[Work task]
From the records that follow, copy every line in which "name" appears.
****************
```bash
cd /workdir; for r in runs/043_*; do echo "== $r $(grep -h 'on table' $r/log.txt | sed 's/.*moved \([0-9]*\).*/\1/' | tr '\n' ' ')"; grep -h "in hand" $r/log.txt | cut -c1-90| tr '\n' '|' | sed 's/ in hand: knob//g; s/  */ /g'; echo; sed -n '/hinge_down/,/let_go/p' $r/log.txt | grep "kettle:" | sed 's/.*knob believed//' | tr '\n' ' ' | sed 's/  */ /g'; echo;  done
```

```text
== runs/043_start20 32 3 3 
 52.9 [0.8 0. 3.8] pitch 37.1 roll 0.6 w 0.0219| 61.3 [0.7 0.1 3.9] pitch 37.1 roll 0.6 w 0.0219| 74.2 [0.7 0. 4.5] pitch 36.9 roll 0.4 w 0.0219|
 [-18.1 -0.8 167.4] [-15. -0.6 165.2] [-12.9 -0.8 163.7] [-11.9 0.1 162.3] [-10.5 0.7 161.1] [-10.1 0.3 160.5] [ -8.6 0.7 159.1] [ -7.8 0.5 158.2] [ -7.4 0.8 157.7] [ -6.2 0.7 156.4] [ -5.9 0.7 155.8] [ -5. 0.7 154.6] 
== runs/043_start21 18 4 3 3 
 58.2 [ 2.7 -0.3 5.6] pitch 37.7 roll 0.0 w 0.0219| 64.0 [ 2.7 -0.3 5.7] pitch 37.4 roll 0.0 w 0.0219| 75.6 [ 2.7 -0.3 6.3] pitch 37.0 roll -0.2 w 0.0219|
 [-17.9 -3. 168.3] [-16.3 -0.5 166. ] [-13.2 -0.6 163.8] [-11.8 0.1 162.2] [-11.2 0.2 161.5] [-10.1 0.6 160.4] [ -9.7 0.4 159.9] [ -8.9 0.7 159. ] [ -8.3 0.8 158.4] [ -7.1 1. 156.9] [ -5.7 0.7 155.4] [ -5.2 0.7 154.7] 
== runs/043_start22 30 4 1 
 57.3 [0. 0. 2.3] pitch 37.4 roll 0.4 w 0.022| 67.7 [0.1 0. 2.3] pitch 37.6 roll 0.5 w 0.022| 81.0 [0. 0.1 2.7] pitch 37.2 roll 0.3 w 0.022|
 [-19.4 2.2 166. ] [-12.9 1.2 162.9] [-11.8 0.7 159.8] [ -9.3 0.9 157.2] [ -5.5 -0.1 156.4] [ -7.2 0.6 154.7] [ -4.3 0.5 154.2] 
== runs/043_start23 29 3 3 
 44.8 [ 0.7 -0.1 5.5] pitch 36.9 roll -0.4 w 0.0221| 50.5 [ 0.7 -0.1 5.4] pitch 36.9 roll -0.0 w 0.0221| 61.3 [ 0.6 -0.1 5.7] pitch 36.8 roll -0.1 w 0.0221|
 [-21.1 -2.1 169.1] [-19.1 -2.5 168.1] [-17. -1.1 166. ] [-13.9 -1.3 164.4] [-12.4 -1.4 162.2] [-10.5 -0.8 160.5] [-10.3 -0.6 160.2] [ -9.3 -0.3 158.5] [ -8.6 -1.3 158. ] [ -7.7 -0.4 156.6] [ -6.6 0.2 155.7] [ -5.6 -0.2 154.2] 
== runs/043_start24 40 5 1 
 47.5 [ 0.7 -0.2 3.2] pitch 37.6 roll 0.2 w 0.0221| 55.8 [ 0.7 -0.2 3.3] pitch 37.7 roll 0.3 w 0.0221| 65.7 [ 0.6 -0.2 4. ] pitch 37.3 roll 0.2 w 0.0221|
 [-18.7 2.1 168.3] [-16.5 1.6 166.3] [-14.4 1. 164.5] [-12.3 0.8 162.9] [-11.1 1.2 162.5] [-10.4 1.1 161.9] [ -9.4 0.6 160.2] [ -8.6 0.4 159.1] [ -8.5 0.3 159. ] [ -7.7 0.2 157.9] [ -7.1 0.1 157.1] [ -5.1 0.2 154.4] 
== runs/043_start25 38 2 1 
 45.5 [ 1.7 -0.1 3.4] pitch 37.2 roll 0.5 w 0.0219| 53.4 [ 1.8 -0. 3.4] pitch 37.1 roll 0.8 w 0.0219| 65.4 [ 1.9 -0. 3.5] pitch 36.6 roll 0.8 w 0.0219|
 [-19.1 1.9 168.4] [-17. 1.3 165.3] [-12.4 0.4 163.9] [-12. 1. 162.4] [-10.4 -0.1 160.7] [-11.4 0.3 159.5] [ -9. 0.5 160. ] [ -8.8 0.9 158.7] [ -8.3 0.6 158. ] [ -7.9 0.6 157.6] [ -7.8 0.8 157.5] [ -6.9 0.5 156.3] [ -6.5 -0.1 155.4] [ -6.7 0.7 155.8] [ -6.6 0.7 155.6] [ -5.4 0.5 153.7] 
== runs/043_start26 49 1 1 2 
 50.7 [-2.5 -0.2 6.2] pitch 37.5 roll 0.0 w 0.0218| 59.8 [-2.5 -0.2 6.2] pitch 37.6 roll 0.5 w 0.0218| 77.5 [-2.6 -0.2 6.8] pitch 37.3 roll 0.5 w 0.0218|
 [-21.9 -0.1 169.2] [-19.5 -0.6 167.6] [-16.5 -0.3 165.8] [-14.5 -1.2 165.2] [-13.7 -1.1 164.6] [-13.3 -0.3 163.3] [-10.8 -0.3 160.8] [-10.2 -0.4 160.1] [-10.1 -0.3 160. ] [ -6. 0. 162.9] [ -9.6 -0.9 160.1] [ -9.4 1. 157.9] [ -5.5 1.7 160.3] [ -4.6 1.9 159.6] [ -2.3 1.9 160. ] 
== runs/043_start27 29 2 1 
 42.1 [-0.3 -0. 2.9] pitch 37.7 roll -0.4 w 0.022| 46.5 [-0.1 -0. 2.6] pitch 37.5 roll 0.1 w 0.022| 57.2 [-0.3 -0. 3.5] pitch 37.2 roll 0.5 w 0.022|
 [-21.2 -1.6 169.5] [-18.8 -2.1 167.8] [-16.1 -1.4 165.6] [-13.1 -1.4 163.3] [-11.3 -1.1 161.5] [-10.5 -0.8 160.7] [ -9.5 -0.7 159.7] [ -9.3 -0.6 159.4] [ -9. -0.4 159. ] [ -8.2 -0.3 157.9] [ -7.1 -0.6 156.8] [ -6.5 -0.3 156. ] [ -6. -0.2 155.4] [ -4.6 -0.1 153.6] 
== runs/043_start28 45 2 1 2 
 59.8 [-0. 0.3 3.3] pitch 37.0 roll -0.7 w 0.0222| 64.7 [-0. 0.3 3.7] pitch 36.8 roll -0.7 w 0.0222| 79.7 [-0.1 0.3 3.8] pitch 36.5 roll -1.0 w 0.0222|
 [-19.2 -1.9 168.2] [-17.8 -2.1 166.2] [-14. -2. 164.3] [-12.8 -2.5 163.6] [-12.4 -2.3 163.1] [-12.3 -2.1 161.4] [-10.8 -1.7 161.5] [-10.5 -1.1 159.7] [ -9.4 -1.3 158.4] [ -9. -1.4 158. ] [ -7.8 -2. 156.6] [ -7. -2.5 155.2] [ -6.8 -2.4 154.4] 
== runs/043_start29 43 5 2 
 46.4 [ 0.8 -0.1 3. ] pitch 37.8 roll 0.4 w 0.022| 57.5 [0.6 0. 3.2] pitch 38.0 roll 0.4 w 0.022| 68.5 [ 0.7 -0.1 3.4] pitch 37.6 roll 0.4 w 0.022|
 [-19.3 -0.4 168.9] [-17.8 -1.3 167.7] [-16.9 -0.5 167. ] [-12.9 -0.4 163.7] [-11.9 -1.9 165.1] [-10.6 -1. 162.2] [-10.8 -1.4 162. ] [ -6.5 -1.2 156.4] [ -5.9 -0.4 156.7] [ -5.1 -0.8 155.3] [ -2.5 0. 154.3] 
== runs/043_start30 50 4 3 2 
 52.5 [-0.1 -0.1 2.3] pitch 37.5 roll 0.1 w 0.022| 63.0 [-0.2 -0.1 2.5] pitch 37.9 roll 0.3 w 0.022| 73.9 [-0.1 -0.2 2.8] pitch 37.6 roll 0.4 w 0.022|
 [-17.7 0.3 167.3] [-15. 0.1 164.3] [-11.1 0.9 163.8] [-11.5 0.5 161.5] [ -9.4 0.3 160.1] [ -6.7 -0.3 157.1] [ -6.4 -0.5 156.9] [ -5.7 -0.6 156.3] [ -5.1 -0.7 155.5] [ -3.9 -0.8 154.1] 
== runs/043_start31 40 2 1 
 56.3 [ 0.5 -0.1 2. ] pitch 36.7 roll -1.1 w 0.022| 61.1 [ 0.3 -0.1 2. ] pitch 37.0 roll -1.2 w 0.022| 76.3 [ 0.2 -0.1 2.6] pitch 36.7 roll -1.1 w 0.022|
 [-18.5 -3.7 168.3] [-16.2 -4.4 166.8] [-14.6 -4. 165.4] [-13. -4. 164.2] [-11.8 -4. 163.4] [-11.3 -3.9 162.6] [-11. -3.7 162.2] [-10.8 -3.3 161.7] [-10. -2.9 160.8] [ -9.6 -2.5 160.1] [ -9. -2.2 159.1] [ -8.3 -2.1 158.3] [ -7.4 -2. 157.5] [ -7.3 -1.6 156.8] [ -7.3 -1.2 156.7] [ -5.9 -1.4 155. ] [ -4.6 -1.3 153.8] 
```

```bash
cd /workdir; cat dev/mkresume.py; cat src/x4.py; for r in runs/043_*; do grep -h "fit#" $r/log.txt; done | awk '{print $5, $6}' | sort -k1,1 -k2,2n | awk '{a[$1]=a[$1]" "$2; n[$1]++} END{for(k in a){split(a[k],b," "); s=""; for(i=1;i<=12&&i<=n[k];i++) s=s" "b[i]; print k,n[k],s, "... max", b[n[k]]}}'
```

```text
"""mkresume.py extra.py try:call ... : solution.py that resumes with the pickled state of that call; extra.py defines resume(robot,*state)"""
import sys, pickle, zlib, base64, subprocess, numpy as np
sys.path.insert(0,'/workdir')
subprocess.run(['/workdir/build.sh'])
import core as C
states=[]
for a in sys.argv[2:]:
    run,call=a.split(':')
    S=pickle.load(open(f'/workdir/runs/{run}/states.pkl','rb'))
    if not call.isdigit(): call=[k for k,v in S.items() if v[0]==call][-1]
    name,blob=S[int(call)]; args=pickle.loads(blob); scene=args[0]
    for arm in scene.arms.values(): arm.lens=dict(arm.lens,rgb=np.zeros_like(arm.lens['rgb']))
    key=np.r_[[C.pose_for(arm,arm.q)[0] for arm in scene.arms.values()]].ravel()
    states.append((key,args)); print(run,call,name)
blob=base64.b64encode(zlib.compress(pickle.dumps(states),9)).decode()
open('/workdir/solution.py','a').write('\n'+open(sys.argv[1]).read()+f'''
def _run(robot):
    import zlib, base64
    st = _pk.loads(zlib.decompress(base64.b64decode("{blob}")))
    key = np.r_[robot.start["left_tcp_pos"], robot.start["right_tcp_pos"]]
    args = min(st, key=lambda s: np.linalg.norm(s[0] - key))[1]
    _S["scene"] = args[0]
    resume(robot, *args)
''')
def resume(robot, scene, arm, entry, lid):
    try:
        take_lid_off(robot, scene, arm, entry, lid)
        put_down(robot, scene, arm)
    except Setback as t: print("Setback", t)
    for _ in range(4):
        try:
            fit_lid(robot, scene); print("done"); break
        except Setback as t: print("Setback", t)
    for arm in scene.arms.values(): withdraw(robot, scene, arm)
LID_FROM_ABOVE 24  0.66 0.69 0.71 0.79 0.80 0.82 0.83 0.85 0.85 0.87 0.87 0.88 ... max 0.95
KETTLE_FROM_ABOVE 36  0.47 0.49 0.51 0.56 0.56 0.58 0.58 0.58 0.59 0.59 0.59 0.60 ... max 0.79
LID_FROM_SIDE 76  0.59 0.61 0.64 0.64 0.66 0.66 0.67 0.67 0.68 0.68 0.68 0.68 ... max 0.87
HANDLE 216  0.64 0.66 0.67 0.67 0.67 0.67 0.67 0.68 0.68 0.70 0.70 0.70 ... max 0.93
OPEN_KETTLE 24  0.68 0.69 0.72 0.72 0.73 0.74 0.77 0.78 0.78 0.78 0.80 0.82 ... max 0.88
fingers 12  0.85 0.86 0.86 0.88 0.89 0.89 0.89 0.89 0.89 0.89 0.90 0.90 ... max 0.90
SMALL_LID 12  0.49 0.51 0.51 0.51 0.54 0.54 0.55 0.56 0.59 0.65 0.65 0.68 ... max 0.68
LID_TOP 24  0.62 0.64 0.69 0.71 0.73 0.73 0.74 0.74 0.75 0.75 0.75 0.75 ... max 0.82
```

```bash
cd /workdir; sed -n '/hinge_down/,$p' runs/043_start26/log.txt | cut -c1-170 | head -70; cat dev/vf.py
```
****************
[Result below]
    name,blob=S[int(call)]; args=pickle.loads(blob); scene=args[0]
    states.append((key,args)); print(run,call,name)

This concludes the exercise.